You've made me work for a living, which is strange and unpleasant, the Chairman translated mentally. Out loud, she answered in the same formal language he had used: this was on the record. "The Survey Service has maintained the principle of privileged information since its inception. Despite the ruling of the court, I still maintain it and strongly protest this seizure."
"But you will comply?"
&nb
sp; "Reluctantly, I will." She handed him the data card with the listings he needed.
"Thank you, Madam Chairman. Though my unit should have had these ten days ago, I am certain they will still prove invaluable to our inquiry."
She politely inclined her head. The investigator left, clutching his prize. Paulina Koch had not been lying when she defended the idea of confidentiality, but she had known the Service's court fight was foredoomed. As the investigator said, all it had done was waste time. The Service lawyers had told her the same thing, but they went out and fought for her anyway. That was what lawyers were for.
No matter how many codes he had, though, he could not find data no longer in the system. Now Paulina Koch was certain she had scrubbed away all of Hovannis's poison. Ten days ago, she had not been.
She did not show any outward signs of relief. Even if such had been her style, things were still too tight for that.
* * *
If these truly are divine messengers, Sabium thought, they are doing an excellent job of concealing it. They ate, they drank—they drank quite a lot—they produced full chamber pots as foul as anyone else's. Among themselves they spoke a language no one knew, but from the sound of things they mostly used it to quarrel. The priests had already broken up three or four fights before they got well under way. Divinities, by Sabium's lights, ought to act better than that. She certainly tried to herself.
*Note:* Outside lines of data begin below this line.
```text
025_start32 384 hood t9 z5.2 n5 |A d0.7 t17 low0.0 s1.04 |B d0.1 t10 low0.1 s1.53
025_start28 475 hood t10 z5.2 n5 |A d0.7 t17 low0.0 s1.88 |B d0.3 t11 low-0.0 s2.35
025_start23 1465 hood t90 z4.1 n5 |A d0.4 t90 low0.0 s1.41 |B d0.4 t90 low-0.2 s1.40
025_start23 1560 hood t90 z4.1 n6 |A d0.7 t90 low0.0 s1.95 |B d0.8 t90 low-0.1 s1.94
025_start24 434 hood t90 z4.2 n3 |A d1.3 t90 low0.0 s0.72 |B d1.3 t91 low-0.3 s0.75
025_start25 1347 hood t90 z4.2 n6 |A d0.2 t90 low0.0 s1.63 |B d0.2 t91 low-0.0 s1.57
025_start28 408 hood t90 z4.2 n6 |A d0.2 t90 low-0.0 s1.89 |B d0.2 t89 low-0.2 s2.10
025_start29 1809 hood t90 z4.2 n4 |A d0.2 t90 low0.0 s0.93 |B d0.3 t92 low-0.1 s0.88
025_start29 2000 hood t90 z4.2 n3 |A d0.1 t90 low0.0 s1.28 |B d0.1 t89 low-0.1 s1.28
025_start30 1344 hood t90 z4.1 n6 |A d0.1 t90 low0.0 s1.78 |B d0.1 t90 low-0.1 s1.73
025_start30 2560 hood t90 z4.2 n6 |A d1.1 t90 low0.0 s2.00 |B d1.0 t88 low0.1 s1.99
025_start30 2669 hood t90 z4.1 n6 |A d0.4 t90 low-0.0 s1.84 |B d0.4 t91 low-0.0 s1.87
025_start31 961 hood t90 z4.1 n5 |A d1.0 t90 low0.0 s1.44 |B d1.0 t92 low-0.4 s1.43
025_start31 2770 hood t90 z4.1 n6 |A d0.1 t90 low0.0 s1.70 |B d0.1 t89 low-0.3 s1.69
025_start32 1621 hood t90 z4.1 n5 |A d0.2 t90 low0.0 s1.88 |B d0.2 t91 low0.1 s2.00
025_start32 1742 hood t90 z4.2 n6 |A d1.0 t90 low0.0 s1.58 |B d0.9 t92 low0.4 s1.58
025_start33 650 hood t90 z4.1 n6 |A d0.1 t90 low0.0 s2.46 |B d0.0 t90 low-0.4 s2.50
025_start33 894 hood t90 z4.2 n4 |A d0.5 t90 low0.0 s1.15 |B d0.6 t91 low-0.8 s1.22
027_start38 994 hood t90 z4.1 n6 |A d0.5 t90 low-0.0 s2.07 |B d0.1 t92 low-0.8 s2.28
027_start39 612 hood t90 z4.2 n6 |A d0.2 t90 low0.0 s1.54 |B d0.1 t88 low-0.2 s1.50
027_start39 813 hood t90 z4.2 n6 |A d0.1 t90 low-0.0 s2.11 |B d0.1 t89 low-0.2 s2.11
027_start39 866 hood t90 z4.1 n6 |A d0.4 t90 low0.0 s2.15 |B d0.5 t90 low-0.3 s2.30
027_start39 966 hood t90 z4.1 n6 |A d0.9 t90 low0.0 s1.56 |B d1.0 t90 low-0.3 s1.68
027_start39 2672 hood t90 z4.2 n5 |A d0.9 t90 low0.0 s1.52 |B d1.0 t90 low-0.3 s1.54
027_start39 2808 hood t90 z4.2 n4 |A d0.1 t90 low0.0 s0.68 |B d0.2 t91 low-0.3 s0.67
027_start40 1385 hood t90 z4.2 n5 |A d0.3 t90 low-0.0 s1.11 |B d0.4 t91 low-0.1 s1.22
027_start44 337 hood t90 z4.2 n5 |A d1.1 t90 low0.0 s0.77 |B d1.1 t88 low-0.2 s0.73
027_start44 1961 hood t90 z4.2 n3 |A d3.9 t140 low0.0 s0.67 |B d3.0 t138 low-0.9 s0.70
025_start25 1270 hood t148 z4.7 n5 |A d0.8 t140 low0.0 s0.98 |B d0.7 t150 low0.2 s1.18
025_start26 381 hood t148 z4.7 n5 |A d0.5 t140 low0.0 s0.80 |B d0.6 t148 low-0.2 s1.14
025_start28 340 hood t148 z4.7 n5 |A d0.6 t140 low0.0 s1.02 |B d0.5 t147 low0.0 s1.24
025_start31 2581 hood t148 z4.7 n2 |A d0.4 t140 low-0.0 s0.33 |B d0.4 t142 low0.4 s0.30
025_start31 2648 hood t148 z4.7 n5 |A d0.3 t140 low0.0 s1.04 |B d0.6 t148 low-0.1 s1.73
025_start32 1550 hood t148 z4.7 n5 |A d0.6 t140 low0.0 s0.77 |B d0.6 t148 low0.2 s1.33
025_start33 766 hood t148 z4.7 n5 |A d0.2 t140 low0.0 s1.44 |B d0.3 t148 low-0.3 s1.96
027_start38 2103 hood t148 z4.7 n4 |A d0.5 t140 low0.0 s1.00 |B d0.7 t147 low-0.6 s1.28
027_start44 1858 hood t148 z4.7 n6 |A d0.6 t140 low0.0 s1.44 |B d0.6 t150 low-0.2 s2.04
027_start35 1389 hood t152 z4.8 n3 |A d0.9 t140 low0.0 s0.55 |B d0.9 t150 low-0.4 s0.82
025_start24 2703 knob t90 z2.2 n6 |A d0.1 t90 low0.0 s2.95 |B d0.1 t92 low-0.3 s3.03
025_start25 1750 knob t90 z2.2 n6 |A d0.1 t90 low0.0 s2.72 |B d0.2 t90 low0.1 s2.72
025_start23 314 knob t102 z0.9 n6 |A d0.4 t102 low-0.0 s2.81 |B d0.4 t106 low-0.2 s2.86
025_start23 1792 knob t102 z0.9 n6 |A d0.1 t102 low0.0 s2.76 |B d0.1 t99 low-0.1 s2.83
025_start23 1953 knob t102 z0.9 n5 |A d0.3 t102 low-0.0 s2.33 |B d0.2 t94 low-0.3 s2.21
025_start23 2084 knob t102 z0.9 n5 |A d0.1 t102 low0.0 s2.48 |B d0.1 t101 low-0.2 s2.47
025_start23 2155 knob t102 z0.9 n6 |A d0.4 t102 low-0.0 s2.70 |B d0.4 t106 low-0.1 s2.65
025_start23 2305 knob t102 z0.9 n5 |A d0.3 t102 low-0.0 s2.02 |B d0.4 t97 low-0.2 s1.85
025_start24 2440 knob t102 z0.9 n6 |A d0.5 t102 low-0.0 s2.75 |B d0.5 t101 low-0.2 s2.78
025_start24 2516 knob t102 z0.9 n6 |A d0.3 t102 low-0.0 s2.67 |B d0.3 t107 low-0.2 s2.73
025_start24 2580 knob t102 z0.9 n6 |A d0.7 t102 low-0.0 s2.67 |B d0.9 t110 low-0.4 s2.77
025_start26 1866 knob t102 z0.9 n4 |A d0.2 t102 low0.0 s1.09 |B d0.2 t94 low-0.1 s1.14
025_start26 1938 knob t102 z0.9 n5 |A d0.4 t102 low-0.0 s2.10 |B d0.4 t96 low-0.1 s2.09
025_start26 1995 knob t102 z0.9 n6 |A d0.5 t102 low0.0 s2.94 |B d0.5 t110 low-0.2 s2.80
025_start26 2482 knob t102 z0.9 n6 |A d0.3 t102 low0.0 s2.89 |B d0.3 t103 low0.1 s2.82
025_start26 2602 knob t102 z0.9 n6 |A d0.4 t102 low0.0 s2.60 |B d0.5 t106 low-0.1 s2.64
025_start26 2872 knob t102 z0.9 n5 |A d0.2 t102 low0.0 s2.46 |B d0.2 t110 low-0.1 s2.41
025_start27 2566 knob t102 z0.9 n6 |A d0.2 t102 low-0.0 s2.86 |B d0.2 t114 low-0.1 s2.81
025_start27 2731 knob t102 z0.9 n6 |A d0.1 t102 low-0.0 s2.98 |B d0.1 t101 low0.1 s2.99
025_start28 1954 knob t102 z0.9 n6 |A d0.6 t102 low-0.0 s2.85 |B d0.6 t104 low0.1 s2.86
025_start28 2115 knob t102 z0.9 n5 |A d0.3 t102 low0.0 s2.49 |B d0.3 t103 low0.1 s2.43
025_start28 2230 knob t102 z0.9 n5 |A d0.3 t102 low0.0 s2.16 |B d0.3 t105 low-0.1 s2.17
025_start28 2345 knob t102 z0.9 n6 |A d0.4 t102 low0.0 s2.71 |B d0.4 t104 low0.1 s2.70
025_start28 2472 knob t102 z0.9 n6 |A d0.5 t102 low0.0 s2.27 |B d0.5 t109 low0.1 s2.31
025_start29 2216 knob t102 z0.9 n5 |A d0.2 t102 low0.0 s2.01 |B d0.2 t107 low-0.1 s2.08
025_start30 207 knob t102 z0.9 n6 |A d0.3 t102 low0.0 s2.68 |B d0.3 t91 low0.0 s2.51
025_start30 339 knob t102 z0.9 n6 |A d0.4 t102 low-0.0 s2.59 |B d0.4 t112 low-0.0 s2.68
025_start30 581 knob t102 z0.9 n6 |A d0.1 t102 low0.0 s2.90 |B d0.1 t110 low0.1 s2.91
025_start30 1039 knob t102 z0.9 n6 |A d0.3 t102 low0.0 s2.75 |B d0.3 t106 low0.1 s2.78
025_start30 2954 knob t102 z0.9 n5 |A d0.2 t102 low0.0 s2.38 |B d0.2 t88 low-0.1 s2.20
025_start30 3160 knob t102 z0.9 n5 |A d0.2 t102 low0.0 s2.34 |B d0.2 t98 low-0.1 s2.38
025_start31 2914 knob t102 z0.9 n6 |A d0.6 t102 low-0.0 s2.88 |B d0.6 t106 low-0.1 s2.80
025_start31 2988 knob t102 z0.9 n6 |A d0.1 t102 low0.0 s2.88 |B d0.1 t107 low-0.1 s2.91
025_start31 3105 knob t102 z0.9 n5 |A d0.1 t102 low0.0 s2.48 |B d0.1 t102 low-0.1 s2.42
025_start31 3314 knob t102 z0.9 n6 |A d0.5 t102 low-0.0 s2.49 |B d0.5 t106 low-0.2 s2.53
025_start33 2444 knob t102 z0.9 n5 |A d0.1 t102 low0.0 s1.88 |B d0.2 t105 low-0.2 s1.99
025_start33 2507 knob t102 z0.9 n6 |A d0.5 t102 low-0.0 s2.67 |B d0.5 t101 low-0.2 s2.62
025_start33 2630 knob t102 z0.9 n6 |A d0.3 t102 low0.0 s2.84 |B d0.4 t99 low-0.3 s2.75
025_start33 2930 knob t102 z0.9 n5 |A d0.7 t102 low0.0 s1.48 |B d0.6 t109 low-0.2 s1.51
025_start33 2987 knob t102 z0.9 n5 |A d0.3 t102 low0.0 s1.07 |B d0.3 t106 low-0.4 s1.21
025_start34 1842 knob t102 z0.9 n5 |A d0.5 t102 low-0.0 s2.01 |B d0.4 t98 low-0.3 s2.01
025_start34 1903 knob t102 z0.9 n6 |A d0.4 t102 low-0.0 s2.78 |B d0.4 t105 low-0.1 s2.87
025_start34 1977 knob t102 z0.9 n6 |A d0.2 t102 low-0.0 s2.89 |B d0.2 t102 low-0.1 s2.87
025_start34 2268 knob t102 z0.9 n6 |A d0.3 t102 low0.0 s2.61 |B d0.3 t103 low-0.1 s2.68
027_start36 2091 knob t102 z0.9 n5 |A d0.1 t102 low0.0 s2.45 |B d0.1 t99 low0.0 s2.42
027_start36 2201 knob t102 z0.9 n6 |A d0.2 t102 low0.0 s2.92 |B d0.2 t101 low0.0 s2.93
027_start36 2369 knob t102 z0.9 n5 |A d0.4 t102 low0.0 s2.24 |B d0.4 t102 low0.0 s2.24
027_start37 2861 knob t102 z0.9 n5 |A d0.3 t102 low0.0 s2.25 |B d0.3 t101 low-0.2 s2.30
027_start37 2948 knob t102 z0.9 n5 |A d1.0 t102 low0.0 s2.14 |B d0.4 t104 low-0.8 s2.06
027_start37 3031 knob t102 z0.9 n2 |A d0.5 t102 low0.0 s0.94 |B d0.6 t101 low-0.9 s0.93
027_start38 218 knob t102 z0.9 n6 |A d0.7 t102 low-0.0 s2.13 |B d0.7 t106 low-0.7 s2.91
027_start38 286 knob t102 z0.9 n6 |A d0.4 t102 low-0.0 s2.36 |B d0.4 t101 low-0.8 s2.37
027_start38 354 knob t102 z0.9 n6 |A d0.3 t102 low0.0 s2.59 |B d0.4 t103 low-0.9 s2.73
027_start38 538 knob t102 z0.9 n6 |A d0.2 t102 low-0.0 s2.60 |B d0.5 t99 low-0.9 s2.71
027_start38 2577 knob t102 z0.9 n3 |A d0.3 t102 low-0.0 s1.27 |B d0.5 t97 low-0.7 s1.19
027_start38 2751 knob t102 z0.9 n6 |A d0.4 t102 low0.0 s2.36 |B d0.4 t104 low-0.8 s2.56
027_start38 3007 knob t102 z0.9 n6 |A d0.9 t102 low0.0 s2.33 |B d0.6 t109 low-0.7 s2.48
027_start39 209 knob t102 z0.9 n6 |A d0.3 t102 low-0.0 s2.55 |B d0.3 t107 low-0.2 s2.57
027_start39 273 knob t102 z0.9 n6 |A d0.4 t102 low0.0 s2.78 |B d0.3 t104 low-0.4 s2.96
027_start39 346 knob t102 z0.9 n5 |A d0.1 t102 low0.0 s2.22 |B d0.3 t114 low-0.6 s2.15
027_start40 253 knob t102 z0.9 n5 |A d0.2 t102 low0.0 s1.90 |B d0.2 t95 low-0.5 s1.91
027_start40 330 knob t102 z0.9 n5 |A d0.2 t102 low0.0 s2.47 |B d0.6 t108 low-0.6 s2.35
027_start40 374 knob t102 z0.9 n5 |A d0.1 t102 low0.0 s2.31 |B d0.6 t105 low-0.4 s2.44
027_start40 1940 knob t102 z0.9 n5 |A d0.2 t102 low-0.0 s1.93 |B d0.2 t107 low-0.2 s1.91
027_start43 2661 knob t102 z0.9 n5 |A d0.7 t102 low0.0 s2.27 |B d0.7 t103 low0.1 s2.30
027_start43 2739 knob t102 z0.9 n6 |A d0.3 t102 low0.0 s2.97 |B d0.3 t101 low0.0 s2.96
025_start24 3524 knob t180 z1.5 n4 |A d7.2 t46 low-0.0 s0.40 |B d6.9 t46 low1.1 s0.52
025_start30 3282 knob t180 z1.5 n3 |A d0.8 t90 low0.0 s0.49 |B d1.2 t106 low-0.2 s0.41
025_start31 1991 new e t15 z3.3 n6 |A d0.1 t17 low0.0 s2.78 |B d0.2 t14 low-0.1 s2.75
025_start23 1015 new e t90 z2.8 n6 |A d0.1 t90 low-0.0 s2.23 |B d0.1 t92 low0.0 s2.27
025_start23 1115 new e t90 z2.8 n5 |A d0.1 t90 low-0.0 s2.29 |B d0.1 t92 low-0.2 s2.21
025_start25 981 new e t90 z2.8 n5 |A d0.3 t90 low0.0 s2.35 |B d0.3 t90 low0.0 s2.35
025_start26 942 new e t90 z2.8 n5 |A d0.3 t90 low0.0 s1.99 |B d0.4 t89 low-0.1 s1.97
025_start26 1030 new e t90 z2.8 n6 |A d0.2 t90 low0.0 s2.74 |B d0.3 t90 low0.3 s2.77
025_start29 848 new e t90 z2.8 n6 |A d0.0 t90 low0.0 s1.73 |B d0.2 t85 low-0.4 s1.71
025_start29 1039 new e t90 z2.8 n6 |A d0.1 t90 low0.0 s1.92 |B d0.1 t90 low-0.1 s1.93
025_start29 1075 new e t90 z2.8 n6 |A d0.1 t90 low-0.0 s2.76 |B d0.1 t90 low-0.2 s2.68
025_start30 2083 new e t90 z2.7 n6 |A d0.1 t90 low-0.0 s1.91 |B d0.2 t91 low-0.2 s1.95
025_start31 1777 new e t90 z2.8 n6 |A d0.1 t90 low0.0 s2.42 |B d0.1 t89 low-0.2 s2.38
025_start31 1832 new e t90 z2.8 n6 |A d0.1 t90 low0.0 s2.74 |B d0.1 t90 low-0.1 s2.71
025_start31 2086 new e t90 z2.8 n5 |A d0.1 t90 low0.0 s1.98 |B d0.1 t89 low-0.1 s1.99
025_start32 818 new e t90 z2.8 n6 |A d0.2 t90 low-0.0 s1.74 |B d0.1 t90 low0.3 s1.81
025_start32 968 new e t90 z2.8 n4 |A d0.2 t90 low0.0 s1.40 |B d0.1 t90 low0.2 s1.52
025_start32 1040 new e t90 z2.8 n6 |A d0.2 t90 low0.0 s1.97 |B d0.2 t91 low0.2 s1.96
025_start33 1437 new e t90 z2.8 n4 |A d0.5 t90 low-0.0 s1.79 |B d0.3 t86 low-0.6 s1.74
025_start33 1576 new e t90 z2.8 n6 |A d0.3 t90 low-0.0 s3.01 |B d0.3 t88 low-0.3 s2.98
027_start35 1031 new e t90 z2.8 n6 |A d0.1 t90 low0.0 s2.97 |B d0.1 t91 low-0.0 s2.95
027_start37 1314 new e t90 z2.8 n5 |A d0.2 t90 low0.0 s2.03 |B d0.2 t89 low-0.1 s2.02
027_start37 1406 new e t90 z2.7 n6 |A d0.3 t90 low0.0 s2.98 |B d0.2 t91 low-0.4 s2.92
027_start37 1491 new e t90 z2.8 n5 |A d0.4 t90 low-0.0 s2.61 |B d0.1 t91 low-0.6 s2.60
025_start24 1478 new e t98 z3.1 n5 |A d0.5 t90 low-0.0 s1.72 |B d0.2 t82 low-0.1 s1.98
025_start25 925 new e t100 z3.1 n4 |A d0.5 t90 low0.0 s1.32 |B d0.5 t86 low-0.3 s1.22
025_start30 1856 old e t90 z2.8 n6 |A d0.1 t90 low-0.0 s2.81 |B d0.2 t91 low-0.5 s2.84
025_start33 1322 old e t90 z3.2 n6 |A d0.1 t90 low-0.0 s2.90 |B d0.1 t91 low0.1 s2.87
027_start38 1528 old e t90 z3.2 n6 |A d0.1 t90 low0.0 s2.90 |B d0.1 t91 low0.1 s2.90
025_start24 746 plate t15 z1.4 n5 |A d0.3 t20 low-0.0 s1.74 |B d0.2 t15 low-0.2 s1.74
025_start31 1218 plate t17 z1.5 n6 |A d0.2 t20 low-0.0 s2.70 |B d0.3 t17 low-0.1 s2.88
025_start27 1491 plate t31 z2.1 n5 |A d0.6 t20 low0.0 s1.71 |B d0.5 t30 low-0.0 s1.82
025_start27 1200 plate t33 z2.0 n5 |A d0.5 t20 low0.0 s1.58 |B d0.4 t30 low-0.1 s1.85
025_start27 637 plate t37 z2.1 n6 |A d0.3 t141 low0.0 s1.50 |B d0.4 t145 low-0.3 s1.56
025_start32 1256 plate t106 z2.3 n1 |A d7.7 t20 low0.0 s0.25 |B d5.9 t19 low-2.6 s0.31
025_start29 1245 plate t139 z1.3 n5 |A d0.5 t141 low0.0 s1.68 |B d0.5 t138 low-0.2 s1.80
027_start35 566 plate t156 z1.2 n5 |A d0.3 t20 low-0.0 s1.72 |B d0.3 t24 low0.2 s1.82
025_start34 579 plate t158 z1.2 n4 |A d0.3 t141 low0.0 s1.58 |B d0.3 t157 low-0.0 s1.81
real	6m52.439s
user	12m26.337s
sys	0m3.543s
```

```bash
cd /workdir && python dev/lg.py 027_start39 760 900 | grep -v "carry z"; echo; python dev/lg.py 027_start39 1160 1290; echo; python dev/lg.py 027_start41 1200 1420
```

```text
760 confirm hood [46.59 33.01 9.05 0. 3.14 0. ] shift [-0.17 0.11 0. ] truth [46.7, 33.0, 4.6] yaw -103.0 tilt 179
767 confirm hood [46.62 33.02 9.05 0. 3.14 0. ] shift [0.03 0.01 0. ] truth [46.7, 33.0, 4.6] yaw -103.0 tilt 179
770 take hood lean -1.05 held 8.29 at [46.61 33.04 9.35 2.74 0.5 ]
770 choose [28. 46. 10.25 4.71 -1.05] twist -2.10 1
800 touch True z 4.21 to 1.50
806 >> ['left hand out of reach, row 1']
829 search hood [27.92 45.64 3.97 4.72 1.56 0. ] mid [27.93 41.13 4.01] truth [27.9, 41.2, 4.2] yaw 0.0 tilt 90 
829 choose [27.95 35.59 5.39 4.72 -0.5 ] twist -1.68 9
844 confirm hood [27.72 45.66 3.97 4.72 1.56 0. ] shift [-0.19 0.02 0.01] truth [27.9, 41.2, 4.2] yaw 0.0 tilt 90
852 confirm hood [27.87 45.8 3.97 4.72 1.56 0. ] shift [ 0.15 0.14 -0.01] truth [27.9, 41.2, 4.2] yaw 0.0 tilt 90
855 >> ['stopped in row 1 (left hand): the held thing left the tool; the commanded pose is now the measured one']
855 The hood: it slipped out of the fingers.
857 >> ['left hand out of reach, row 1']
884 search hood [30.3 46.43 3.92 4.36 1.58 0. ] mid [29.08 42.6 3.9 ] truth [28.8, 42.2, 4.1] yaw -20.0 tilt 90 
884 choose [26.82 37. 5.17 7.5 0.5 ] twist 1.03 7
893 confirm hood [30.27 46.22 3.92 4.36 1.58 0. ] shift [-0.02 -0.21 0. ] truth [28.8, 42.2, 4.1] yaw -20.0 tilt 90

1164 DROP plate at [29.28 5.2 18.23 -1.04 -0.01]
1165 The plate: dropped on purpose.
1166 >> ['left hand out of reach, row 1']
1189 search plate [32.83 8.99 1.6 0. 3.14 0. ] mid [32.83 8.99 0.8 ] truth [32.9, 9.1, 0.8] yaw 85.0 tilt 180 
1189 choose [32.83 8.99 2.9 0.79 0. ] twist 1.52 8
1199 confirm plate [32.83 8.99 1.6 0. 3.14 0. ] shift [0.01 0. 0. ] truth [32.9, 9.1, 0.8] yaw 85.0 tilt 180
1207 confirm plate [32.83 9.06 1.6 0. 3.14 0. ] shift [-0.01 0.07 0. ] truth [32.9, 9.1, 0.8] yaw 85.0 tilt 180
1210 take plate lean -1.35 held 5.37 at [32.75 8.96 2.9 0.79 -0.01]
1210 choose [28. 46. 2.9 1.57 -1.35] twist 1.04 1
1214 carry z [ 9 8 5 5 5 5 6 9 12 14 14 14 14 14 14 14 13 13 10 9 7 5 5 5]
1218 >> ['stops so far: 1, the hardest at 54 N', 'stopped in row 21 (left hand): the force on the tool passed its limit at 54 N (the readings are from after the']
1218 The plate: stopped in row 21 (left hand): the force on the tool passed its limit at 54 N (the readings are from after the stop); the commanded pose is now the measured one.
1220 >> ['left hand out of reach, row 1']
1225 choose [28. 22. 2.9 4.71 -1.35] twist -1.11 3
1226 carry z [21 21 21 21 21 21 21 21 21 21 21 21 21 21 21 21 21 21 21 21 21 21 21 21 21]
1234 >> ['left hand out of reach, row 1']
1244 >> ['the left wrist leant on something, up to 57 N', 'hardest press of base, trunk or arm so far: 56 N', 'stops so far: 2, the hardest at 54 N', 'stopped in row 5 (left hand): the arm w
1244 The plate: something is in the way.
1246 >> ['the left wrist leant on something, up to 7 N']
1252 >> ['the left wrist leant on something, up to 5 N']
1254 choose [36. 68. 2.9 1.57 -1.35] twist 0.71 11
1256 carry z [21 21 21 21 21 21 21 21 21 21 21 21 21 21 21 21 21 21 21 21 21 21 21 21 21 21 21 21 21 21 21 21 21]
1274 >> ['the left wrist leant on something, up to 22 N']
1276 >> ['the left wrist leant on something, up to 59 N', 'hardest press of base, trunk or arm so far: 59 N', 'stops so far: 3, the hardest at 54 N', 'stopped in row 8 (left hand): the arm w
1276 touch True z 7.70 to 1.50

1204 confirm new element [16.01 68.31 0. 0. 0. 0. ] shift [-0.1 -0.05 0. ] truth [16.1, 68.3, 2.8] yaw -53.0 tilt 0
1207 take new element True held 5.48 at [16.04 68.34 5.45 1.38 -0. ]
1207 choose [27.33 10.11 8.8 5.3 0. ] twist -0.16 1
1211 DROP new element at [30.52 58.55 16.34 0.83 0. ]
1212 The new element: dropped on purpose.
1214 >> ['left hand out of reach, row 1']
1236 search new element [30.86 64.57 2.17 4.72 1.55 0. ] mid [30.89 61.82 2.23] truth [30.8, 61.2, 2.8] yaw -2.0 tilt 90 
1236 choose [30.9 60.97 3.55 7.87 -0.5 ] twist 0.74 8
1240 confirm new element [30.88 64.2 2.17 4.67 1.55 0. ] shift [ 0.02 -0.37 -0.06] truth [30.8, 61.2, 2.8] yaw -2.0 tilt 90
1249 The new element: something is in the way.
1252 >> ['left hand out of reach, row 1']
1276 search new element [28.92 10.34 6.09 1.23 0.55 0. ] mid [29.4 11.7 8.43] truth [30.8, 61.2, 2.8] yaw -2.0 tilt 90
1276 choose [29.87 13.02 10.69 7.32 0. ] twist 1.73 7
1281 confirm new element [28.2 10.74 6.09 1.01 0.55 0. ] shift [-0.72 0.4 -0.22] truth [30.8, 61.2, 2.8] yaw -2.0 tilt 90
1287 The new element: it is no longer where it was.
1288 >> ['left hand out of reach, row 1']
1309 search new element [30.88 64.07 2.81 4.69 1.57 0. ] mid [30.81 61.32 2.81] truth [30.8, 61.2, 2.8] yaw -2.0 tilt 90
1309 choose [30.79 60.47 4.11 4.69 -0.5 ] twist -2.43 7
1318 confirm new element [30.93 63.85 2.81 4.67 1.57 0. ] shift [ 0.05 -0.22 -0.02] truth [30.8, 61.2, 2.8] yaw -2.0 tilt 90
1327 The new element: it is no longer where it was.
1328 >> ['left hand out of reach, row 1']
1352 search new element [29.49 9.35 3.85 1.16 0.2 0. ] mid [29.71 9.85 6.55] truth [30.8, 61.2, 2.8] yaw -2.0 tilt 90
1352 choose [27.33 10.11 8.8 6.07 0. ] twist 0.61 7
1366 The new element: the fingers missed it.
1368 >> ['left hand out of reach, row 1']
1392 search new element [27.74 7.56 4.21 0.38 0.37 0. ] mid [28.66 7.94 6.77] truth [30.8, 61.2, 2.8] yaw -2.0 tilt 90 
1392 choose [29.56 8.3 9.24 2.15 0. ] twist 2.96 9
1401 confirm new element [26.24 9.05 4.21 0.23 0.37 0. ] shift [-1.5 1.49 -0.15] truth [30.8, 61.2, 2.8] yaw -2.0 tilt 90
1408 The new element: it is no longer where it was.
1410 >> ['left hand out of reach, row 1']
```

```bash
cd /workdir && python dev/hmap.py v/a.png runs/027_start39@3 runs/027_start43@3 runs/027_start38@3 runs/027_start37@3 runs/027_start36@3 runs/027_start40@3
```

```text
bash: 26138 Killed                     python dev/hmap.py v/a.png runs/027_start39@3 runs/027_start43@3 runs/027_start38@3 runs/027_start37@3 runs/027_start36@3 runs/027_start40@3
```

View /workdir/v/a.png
Were it not for the curious objects the priests had confiscated from the strangers, she would have judged them mere men, foreigners from some distant land masquerading as subjects of hers. But those enigmatic objects were like nothing known in her dominions. Whatever they were made of, it was neither wood nor metal nor pottery nor bone. Some could be felt to quiver, almost as if alive, when held in the hand.
None of which would have made them any more than strange, but when an incautious priest pushed a button she should not have, the two people beside her and two more in the next room were suddenly rendered unconscious. Every one of the strangers carried a device like the one that produced that remarkable effect. None of Sabium's scholars and savants had any idea how it worked or how to make anything like it.